Solving Word Problems Using Models
Can you use fraction models to solve word problems?
Goal:
Goal:
You have learned that there are multiple ways to tackle a problem. Every person’s brain will interpret a problem differently and come up with different models to help them solve it. Watch this video to learn how to use fraction models to solve a word problem that involves a mixed number.
Fraction Multiplication Word Problems
Heidi has been feeding her dog \(\mathbf{ 1\frac{1}{2} }\) cups of dog food each day. The vet recently told her that this was too much food for her small dog. The vet’s advice is to feed her dog \(\mathbf{ \frac{3}{4} }\) of the amount she has been feeding him. Following the vet’s advice, what amount of food should Heidi feed her dog?
Let’s reread the problem and annotate key numbers and look
for clue words.
(reread problem)
\(\mathsf{ 1\frac{1}{2} }\) is the amount that Heidi is currently feeding the dog. The vet wants her to feed the dog \(\mathsf{ \frac{3}{4} }\) of the \(\mathsf{ 1\frac{1}{2} }\) cups she is currently feeding. To find the amount of food Heidi should be feeding her dog, we need to find \(\mathsf{ \frac{3}{4} }\) of \(\mathsf{ 1\frac{1}{2} }\) . We know “of” translates to multiplication, so the multiplication expression is \(\mathsf{ \frac{3}{4} \times 1\frac{1}{2} }\).

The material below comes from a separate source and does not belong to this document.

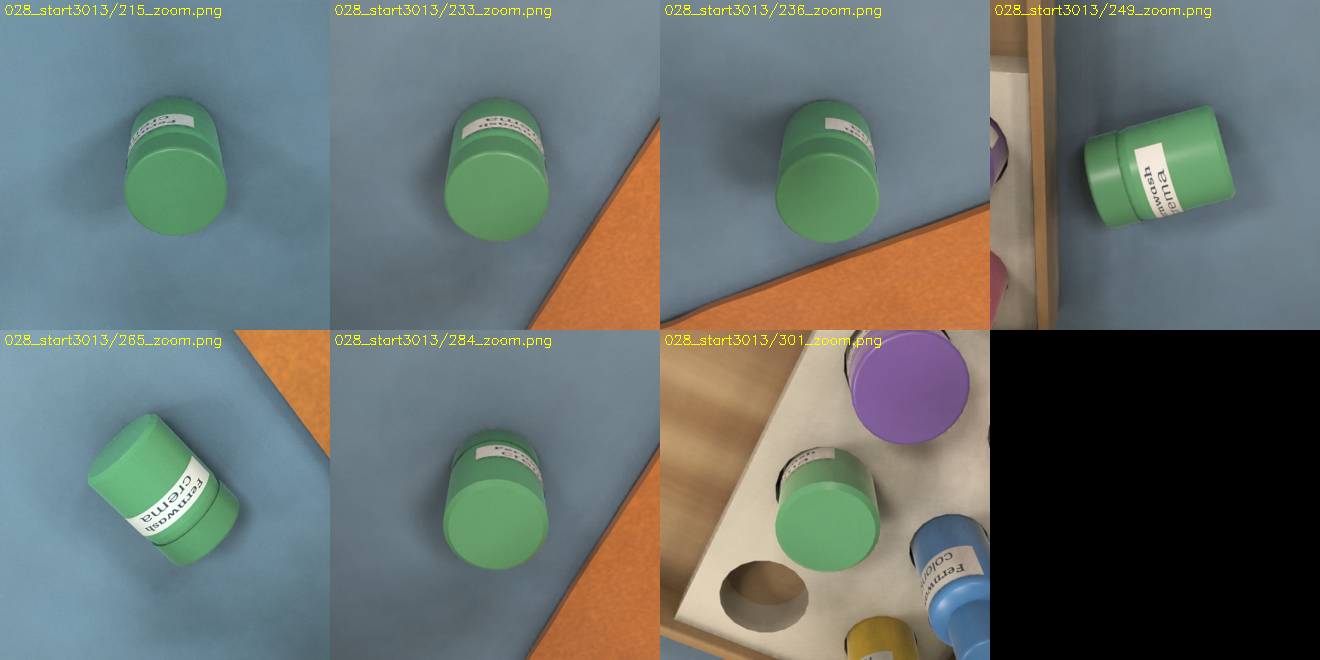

To solve this problem, we are going to use a model. Since we are finding \(\mathsf{ \frac{3}{4} }\) of \(\mathsf{ 1\frac{1}{2} }\) we will model \(\mathsf{ 1\frac{1}{2} }\) . \(\mathsf{ 1\frac{1}{2} }\) is between 1 and 2, so we will draw 2 wholes, break them into halves, and shade \(\mathsf{ 1\frac{1}{2} }\) . So we have 1 whole and \(\mathsf{ \frac{1}{2} }\) . Since we have two models, we will need to cut each of the models into fourths, find \(\mathsf{ \frac{3}{4} }\) of each model, and then combine. So, we take the whole, cut it into fourths horizontally, and shade 3 of the fourths. 1, 2, 3. The pieces that are double-shaded are \(\mathsf{ \frac{3}{4} }\) of the whole. There are 8 total pieces, and 6 of them are double-shaded. \(\mathsf{ \frac{3}{4} }\) of this whole is \(\mathsf{ \frac{6}{8} }\) . Now we go to \(\mathsf{ \frac{1}{2} }\) . We cut \(\mathsf{ \frac{1}{2} }\) horizontally into fourths, and shade \(\mathsf{ \frac{3}{4} }\) . 1, 2, 3. The parts that are double-shaded are \(\mathsf{ \frac{3}{4} }\) of this model. There are 8 total pieces, and 3 of them are double-shaded. \(\mathsf{ \frac{3}{4} }\) of the \(\mathsf{ \frac{1}{2} }\) is \(\mathsf{ \frac{3}{8} }\) .
Now we combine. \(\mathsf{ \frac{6}{8} + \frac{3}{8} = \frac{9}{8} }\) . \(\mathsf{ \frac{9}{8} }\) is an improper fraction, so we have to convert to a mixed number. 8 fits into 9 1 time, with 1 left over. \(\mathsf{ \frac{9}{8} }\) as a mixed number is \(\mathsf{ 1\frac{1}{8} }\) . Heidi should feed her dog \(\mathsf{ 1\frac{1}{8} }\) cups of dog food.
How do you use fraction models to solve problems that involve mixed numbers?